The summer of 1974 was disastrous for Newton. Reports had appeared in the press placing him at the scene of a drive-by shooting at an “after hours” club. He was indicted for pistol-whipping a middle-aged black tailor named Preston Callins with a .357 magnum, for brawling with two police officers in an Oakland bar, and for murdering a 17-year-old prostitute named Kathleen Smith. When the day arrived for his arraignment in this last matter, Huey failed to show. Assisted by the Panthers’ Hollywood patrons, he had fled to Cuba.
With Huey gone, Elaine took the reins of the Party. I was already shaken by Huey’s flight and by the dark ambiguities that preceded it. As a “politically conscious” radical, however, I understood the racist character of the media and the repressive forces that wanted to see the Panthers destroyed. I did not believe, therefore, all the charges against Huey. Although disturbed by them, I was unable to draw the obvious conclusion and leave.
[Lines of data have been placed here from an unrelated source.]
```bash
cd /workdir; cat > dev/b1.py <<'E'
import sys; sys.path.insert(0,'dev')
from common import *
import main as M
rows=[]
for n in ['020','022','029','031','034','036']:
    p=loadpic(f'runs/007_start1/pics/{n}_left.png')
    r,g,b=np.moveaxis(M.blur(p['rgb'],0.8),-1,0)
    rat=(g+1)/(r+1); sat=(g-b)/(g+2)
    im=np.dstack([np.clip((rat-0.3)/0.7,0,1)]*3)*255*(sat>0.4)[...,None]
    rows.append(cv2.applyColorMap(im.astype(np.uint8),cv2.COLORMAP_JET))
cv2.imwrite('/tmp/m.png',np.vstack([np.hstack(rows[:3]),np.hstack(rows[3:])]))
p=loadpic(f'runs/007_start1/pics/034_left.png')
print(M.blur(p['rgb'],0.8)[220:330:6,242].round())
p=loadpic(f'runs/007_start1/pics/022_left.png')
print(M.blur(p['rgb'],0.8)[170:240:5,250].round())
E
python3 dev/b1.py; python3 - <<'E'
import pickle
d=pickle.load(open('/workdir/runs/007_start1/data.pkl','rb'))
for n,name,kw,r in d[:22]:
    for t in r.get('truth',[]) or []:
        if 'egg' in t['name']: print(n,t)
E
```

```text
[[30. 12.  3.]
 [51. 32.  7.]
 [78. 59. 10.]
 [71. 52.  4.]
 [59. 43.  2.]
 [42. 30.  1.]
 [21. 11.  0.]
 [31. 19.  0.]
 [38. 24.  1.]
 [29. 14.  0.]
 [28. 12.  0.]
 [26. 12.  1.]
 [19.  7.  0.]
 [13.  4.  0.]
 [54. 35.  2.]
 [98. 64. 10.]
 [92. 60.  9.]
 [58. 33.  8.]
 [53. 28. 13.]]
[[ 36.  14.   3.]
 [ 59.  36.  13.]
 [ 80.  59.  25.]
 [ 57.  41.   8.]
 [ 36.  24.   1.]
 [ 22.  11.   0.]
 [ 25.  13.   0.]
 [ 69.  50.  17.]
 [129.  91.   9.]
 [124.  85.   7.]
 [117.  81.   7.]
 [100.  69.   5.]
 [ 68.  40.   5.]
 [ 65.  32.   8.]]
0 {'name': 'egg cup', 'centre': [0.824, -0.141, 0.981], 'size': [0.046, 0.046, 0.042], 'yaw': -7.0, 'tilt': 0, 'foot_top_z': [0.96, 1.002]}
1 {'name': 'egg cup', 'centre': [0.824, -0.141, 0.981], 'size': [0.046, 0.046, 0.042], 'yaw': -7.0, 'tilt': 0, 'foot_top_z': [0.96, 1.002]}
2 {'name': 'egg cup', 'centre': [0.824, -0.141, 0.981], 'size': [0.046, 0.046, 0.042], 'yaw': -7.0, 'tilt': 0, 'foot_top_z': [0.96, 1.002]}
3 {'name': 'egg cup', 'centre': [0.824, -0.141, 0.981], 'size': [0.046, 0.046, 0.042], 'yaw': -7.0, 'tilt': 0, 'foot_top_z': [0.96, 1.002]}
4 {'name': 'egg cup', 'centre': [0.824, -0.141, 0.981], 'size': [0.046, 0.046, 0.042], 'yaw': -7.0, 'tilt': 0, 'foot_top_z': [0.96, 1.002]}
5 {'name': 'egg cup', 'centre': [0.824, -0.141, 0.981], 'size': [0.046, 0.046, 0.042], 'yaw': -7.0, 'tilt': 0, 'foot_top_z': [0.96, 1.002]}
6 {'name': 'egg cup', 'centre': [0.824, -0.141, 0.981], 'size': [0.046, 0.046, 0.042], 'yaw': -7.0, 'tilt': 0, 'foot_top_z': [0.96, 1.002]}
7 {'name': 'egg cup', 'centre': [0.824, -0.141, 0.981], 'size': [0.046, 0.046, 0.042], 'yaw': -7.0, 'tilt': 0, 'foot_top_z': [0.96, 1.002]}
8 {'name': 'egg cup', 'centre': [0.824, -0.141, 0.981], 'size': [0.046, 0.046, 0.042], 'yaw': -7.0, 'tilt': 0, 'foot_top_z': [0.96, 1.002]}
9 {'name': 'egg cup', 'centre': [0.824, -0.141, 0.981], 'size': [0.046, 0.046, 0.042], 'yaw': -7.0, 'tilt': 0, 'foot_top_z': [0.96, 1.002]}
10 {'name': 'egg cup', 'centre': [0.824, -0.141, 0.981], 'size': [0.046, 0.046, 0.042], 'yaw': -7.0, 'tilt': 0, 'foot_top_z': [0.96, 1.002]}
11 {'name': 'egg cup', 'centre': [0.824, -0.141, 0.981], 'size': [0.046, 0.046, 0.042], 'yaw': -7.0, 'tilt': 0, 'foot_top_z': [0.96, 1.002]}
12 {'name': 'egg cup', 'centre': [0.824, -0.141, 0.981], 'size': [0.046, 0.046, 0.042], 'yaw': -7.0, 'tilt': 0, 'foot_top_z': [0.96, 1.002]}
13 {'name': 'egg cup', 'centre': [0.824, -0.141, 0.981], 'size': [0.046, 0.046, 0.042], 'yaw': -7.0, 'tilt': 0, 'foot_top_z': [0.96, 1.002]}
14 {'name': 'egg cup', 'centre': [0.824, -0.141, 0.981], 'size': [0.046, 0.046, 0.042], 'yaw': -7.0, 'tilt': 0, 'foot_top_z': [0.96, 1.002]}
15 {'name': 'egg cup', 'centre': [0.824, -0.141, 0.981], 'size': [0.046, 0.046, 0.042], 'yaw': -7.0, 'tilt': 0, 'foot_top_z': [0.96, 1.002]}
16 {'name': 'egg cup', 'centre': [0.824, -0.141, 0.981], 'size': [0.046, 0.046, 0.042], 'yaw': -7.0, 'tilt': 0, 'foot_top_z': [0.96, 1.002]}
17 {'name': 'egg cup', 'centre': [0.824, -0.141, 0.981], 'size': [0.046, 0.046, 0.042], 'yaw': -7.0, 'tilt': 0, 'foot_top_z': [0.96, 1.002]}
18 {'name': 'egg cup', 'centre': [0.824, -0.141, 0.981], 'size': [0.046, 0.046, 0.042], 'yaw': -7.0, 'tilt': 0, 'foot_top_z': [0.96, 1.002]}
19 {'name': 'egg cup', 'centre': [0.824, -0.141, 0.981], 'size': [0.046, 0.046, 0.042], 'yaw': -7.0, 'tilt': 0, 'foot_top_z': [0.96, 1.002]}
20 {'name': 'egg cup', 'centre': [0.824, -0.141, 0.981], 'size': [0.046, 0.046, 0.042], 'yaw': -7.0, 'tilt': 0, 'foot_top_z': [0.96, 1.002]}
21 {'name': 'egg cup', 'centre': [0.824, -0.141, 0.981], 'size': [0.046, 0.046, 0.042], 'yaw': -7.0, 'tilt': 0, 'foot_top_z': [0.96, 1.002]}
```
My involvement with the Black Panther Party had begun in early 1973. I had gone to Los Angeles with Peter Collier to raise money for Ramparts, the flagship magazine of the New Left, which he and I co-edited. One of our marks was Bert Schneider, the producer of Easy Rider, the breakthrough film of the Sixties, which had brought the counter-cultural rebellion into the American mainstream. Schneider gave Ramparts $5,000, and then turned around and asked us to meet his friend Huey Newton.
At the time, Newton was engaged in a life and death feud with Black Panther Eldridge Cleaver. Cleaver had fled to Algiers after a shoot-out with Bay Area police. (Eldridge has since admitted that he ambushed them). Schneider wanted us to take Eldridge’s name off the Ramparts masthead where he was still listed as “International Editor.”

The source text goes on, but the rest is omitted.